All of this was followed by a decree from the Egyptian Telecommunications Ministry restricting the use of mass text messages, a medium used in the past by the opposition to mobilize for demonstrations and transmit news. At the same time, the government revoked the licenses of the private production companies offering live broadcast services to television stations. They were notified that they would now have to navigate the cumbersome and quite possibly unending process of re-applying for the very same licenses, a prospect that has elicited widespread and justifiable fears that the regime intends to block live coverage of balloting.
In 2005, footage of Election Day beatings aired on TV screens all over the country. Plainly, the regime has no plans for an encore. Far from an assault on free speech, the government has described all of these measures as part of a process of improving the regulation of independent media. But the new policies have had their intended effect. After decades of the state dominating the press, private Egyptian media had flourished since 2004, with the creation of newspapers and satellite channels and, with them, the rise of a newly professionalized industry. The media broached previously taboo topics, among them the question of who will succeed the octogenarian president, the airing of footage of violently suppressed protests and much else besides.

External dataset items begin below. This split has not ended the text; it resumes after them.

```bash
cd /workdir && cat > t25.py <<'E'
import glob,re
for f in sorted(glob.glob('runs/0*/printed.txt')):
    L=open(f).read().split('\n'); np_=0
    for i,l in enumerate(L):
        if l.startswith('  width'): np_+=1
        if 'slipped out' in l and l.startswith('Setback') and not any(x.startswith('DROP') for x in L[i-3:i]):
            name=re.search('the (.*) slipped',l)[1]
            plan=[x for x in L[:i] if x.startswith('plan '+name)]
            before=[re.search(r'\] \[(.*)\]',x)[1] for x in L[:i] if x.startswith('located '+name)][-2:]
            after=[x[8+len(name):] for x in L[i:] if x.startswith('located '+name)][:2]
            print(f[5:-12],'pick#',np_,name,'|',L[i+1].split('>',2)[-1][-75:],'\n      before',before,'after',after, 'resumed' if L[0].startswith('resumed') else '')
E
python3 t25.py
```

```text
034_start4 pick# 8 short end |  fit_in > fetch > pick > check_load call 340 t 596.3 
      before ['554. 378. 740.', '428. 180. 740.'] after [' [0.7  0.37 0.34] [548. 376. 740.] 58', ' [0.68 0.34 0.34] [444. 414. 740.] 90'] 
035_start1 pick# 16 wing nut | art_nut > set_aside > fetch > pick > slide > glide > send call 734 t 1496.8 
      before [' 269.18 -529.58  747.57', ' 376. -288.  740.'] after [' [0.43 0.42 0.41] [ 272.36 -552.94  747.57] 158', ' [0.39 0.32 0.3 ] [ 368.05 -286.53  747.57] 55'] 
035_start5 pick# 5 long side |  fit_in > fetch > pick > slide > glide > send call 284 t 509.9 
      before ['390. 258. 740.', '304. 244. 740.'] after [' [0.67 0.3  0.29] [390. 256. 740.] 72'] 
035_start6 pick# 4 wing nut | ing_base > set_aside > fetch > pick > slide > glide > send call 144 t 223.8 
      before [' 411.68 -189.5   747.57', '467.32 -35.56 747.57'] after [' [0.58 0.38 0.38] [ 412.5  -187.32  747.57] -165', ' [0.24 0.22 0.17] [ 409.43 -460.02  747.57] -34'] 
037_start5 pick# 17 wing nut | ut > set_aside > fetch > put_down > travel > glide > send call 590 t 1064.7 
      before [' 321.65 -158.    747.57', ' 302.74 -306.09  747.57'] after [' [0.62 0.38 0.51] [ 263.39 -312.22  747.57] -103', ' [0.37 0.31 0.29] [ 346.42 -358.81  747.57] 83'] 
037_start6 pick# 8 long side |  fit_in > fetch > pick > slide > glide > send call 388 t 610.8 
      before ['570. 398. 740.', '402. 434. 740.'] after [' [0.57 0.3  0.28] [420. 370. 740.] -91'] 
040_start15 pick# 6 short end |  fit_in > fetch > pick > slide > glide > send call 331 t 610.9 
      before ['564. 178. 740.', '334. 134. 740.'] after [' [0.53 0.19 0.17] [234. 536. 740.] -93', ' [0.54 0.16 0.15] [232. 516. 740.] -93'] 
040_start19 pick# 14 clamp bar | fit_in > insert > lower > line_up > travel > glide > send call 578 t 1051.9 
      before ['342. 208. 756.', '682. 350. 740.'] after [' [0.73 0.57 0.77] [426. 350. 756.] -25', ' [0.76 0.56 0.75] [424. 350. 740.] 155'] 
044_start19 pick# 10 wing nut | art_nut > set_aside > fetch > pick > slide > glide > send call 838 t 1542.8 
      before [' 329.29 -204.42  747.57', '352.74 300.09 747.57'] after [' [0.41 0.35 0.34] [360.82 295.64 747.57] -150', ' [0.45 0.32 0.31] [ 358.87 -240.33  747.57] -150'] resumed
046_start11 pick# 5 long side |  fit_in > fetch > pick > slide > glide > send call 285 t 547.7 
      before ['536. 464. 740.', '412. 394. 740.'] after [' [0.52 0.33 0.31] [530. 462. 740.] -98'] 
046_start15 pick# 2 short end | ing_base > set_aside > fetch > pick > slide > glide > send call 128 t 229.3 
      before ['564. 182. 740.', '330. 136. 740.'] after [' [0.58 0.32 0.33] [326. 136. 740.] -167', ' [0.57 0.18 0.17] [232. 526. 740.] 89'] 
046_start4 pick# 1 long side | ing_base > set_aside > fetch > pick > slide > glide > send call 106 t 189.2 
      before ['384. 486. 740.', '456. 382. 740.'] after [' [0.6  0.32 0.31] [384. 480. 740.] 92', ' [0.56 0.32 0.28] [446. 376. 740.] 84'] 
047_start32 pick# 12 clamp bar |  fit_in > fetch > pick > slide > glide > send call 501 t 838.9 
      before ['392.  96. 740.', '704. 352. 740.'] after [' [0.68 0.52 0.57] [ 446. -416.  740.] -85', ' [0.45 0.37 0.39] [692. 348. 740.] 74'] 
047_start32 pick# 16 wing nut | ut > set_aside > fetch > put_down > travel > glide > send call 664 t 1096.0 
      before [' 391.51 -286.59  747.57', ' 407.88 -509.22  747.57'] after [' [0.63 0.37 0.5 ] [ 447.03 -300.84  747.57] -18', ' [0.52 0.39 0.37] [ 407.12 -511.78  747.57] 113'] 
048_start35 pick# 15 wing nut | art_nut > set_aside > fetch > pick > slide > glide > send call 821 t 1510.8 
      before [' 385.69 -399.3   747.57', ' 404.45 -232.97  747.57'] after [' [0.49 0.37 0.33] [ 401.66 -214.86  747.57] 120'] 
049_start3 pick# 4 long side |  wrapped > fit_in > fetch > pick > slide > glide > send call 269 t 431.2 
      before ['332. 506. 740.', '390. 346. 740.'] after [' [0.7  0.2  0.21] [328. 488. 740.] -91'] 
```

In 2008, Al Jazeera English broadcast footage of a Mubarak billboard being torn down and stomped on by protesters. The private production company Video Cairo Sat helped transmit the feed. The company’s founder, Nader Gohar, was subsequently charged with operating without a proper license, given a heavy fine and threatened with jail time. A higher court later overruled the verdict.
Muhammed Gohar, Nader’s brother, and chairman of Video Cairo, was among the providers notified that his own license for satellite equipment was revoked. He went on broadcasting, albeit illegally.
“We’ve been asking to regulate the use of technology in the news process for the last five years because there’s no country in the world that doesn’t have regulations. Instead everything was left haphazard,” Gohar explains. “Authorities definitely have cracked down on that, enough is enough. But do they really mean it? Are they sincere? Or would they want to use that against freedom of expression or the capacity of the foreign media to cover the story in Egypt?”
This ambiguity, suggests Issandr El Amrani, a prominent blogger and political analyst, might be just the impression the regime means to create. “There is an overall feeling of a chill you know, that new red lines are being drawn. But this feeling of ambiguity, of you’re not sure where the red line is, is quite important, because actually it makes people more cautious,” he says. “When you know where the red line is you push right up against it." With parliamentary elections only days away, it may soon be clear just where that line falls.
Sarah A. Topol is a freelance journalist based in Cairo.